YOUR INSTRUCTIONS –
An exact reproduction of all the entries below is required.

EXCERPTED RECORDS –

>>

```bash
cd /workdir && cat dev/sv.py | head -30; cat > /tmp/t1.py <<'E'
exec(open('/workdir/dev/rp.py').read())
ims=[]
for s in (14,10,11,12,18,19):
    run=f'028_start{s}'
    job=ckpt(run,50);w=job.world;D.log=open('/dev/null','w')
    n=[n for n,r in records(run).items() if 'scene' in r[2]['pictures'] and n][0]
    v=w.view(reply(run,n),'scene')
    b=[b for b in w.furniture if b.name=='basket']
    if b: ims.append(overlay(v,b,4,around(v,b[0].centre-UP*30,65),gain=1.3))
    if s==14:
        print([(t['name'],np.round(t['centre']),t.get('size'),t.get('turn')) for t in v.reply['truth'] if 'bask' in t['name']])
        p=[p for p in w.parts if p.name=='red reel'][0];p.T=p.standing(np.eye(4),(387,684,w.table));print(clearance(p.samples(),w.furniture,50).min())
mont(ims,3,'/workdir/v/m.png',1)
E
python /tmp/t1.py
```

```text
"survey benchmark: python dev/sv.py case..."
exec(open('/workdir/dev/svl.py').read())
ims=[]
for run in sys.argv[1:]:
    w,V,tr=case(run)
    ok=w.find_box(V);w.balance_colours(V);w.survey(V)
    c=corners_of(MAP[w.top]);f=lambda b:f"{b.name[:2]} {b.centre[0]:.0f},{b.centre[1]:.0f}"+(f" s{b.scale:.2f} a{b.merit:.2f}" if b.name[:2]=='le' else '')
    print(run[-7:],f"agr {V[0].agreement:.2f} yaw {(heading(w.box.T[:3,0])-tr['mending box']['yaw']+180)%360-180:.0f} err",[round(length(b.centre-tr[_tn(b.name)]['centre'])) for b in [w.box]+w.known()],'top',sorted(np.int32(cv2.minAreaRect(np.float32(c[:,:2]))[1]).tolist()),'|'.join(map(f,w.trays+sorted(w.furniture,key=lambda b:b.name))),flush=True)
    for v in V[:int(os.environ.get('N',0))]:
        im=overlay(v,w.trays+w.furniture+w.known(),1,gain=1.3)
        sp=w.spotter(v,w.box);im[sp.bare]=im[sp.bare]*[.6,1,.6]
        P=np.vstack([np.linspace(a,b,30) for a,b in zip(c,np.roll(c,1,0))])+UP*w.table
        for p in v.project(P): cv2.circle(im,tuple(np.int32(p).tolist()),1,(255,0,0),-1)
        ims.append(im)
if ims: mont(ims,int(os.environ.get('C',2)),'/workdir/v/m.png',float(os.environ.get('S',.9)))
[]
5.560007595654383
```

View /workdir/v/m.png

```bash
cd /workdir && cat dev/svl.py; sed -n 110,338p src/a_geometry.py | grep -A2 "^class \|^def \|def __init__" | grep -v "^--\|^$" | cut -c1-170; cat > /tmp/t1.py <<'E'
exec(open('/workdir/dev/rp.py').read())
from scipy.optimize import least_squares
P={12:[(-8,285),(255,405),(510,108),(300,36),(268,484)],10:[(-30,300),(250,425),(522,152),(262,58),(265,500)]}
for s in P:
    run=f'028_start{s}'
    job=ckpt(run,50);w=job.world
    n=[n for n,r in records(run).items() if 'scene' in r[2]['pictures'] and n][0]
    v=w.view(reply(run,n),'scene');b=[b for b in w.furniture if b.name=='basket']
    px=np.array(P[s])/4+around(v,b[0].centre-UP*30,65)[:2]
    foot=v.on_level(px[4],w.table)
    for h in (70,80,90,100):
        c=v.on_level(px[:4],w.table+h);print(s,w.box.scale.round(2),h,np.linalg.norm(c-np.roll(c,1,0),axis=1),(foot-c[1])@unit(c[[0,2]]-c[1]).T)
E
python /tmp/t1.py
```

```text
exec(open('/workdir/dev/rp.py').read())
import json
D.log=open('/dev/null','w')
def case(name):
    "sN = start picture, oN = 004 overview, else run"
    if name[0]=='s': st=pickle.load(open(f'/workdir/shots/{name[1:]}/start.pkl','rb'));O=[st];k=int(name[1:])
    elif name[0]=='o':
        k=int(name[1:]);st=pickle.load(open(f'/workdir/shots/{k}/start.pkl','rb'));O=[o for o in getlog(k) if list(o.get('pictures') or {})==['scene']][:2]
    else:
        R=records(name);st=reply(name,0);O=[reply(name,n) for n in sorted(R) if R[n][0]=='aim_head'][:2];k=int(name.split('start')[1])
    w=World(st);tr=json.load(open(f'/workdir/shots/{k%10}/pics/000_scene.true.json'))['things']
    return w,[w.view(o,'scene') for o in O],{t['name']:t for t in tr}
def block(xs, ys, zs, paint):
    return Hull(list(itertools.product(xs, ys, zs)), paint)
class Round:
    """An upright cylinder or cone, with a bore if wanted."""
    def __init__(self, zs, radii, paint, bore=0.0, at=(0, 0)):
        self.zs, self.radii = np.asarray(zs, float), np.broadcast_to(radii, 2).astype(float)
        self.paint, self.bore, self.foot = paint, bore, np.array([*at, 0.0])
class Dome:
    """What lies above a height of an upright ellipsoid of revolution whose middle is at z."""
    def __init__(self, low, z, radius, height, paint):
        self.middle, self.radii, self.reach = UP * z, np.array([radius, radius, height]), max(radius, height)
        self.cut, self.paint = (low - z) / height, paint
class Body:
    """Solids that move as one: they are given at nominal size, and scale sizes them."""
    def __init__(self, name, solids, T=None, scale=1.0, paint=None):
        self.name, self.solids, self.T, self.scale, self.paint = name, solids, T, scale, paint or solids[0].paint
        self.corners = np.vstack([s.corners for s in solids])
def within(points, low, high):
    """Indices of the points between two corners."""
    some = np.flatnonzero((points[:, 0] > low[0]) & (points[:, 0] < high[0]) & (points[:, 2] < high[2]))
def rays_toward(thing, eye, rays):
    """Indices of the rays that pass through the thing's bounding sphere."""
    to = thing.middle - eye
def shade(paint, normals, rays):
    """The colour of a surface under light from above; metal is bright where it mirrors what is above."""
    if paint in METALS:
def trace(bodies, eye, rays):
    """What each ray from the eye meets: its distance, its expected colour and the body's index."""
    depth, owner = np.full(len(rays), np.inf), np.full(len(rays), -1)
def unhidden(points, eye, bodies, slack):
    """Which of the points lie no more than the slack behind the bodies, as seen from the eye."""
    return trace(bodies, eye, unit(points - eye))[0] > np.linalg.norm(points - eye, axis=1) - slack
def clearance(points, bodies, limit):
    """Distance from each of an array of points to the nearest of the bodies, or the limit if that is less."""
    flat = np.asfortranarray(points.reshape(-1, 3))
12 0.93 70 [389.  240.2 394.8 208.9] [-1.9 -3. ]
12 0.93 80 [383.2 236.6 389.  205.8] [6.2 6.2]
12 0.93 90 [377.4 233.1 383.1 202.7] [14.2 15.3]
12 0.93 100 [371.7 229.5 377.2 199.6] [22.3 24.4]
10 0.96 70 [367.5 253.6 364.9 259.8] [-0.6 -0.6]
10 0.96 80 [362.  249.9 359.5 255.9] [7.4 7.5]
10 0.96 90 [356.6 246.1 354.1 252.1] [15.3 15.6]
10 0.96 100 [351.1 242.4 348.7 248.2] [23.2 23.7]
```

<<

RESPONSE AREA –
```bash
cd /workdir && cat dev/sv.py | head -30; cat > /tmp/t1.py <<'E'
exec(open('/workdir/dev/rp.py').read())
ims=[]
for s in (14,10,11,12,18,19):
    run=f'028_start{s}'
    job=ckpt(run,50);w=job.world;D.log=open('/dev/null','w')
    n=[n for n,r in records(run).items() if 'scene' in r[2]['pictures'] and n][0]
    v=w.view(reply(run,n),'scene')
    b=[b for b in w.furniture if b.name=='basket']
    if b: ims.append(overlay(v,b,4,around(v,b[0].centre-UP*30,65),gain=1.3))
    if s==14:
        print([(t['name'],np.round(t['centre']),t.get('size'),t.get('turn')) for t in v.reply['truth'] if 'bask' in t['name']])
        p=[p for p in w.parts if p.name=='red reel'][0];p.T=p.standing(np.eye(4),(387,684,w.table));print(clearance(p.samples(),w.furniture,50).min())
mont(ims,3,'/workdir/v/m.png',1)
E
python /tmp/t1.py
```

```text
"survey benchmark: python dev/sv.py case..."
exec(open('/workdir/dev/svl.py').read())
ims=[]
for run in sys.argv[1:]:
    w,V,tr=case(run)
    ok=w.find_box(V);w.balance_colours(V);w.survey(V)
    c=corners_of(MAP[w.top]);f=lambda b:f"{b.name[:2]} {b.centre[0]:.0f},{b.centre[1]:.0f}"+(f" s{b.scale:.2f} a{b.merit:.2f}" if b.name[:2]=='le' else '')
    print(run[-7:],f"agr {V[0].agreement:.2f} yaw {(heading(w.box.T[:3,0])-tr['mending box']['yaw']+180)%360-180:.0f} err",[round(length(b.centre-tr[_tn(b.name)]['centre'])) for b in [w.box]+w.known()],'top',sorted(np.int32(cv2.minAreaRect(np.float32(c[:,:2]))[1]).tolist()),'|'.join(map(f,w.trays+sorted(w.furniture,key=lambda b:b.name))),flush=True)
    for v in V[:int(os.environ.get('N',0))]:
        im=overlay(v,w.trays+w.furniture+w.known(),1,gain=1.3)
        sp=w.spotter(v,w.box);im[sp.bare]=im[sp.bare]*[.6,1,.6]
        P=np.vstack([np.linspace(a,b,30) for a,b in zip(c,np.roll(c,1,0))])+UP*w.table
        for p in v.project(P): cv2.circle(im,tuple(np.int32(p).tolist()),1,(255,0,0),-1)
        ims.append(im)
if ims: mont(ims,int(os.environ.get('C',2)),'/workdir/v/m.png',float(os.environ.get('S',.9)))
[]
5.560007595654383
```

View /workdir/v/m.png

```bash
cd /workdir && cat dev/svl.py; sed -n 110,338p src/a_geometry.py | grep -A2 "^class \|^def \|def __init__" | grep -v "^--\|^$" | cut -c1-170; cat > /tmp/t1.py <<'E'
exec(open('/workdir/dev/rp.py').read())
from scipy.optimize import least_squares
P={12:[(-8,285),(255,405),(510,108),(300,36),(268,484)],10:[(-30,300),(250,425),(522,152),(262,58),(265,500)]}
for s in P:
    run=f'028_start{s}'
    job=ckpt(run,50);w=job.world
    n=[n for n,r in records(run).items() if 'scene' in r[2]['pictures'] and n][0]
    v=w.view(reply(run,n),'scene');b=[b for b in w.furniture if b.name=='basket']
    px=np.array(P[s])/4+around(v,b[0].centre-UP*30,65)[:2]
    foot=v.on_level(px[4],w.table)
    for h in (70,80,90,100):
        c=v.on_level(px[:4],w.table+h);print(s,w.box.scale.round(2),h,np.linalg.norm(c-np.roll(c,1,0),axis=1),(foot-c[1])@unit(c[[0,2]]-c[1]).T)
E
python /tmp/t1.py
```

```text
exec(open('/workdir/dev/rp.py').read())
import json
D.log=open('/dev/null','w')
def case(name):
    "sN = start picture, oN = 004 overview, else run"
    if name[0]=='s': st=pickle.load(open(f'/workdir/shots/{name[1:]}/start.pkl','rb'));O=[st];k=int(name[1:])
    elif name[0]=='o':
        k=int(name[1:]);st=pickle.load(open(f'/workdir/shots/{k}/start.pkl','rb'));O=[o for o in getlog(k) if list(o.get('pictures') or {})==['scene']][:2]
    else:
        R=records(name);st=reply(name,0);O=[reply(name,n) for n in sorted(R) if R[n][0]=='aim_head'][:2];k=int(name.split('start')[1])
    w=World(st);tr=json.load(open(f'/workdir/shots/{k%10}/pics/000_scene.true.json'))['things']
    return w,[w.view(o,'scene') for o in O],{t['name']:t for t in tr}
def block(xs, ys, zs, paint):
    return Hull(list(itertools.product(xs, ys, zs)), paint)
class Round:
    """An upright cylinder or cone, with a bore if wanted."""
    def __init__(self, zs, radii, paint, bore=0.0, at=(0, 0)):
        self.zs, self.radii = np.asarray(zs, float), np.broadcast_to(radii, 2).astype(float)
        self.paint, self.bore, self.foot = paint, bore, np.array([*at, 0.0])
class Dome:
    """What lies above a height of an upright ellipsoid of revolution whose middle is at z."""
    def __init__(self, low, z, radius, height, paint):
        self.middle, self.radii, self.reach = UP * z, np.array([radius, radius, height]), max(radius, height)
        self.cut, self.paint = (low - z) / height, paint
class Body:
    """Solids that move as one: they are given at nominal size, and scale sizes them."""
    def __init__(self, name, solids, T=None, scale=1.0, paint=None):
        self.name, self.solids, self.T, self.scale, self.paint = name, solids, T, scale, paint or solids[0].paint
        self.corners = np.vstack([s.corners for s in solids])
def within(points, low, high):
    """Indices of the points between two corners."""
    some = np.flatnonzero((points[:, 0] > low[0]) & (points[:, 0] < high[0]) & (points[:, 2] < high[2]))
def rays_toward(thing, eye, rays):
    """Indices of the rays that pass through the thing's bounding sphere."""
    to = thing.middle - eye
def shade(paint, normals, rays):
    """The colour of a surface under light from above; metal is bright where it mirrors what is above."""
    if paint in METALS:
def trace(bodies, eye, rays):
    """What each ray from the eye meets: its distance, its expected colour and the body's index."""
    depth, owner = np.full(len(rays), np.inf), np.full(len(rays), -1)
def unhidden(points, eye, bodies, slack):
    """Which of the points lie no more than the slack behind the bodies, as seen from the eye."""
    return trace(bodies, eye, unit(points - eye))[0] > np.linalg.norm(points - eye, axis=1) - slack
def clearance(points, bodies, limit):
    """Distance from each of an array of points to the nearest of the bodies, or the limit if that is less."""
    flat = np.asfortranarray(points.reshape(-1, 3))
12 0.93 70 [389.  240.2 394.8 208.9] [-1.9 -3. ]
12 0.93 80 [383.2 236.6 389.  205.8] [6.2 6.2]
12 0.93 90 [377.4 233.1 383.1 202.7] [14.2 15.3]
12 0.93 100 [371.7 229.5 377.2 199.6] [22.3 24.4]
10 0.96 70 [367.5 253.6 364.9 259.8] [-0.6 -0.6]
10 0.96 80 [362.  249.9 359.5 255.9] [7.4 7.5]
10 0.96 90 [356.6 246.1 354.1 252.1] [15.3 15.6]
10 0.96 100 [351.1 242.4 348.7 248.2] [23.2 23.7]
```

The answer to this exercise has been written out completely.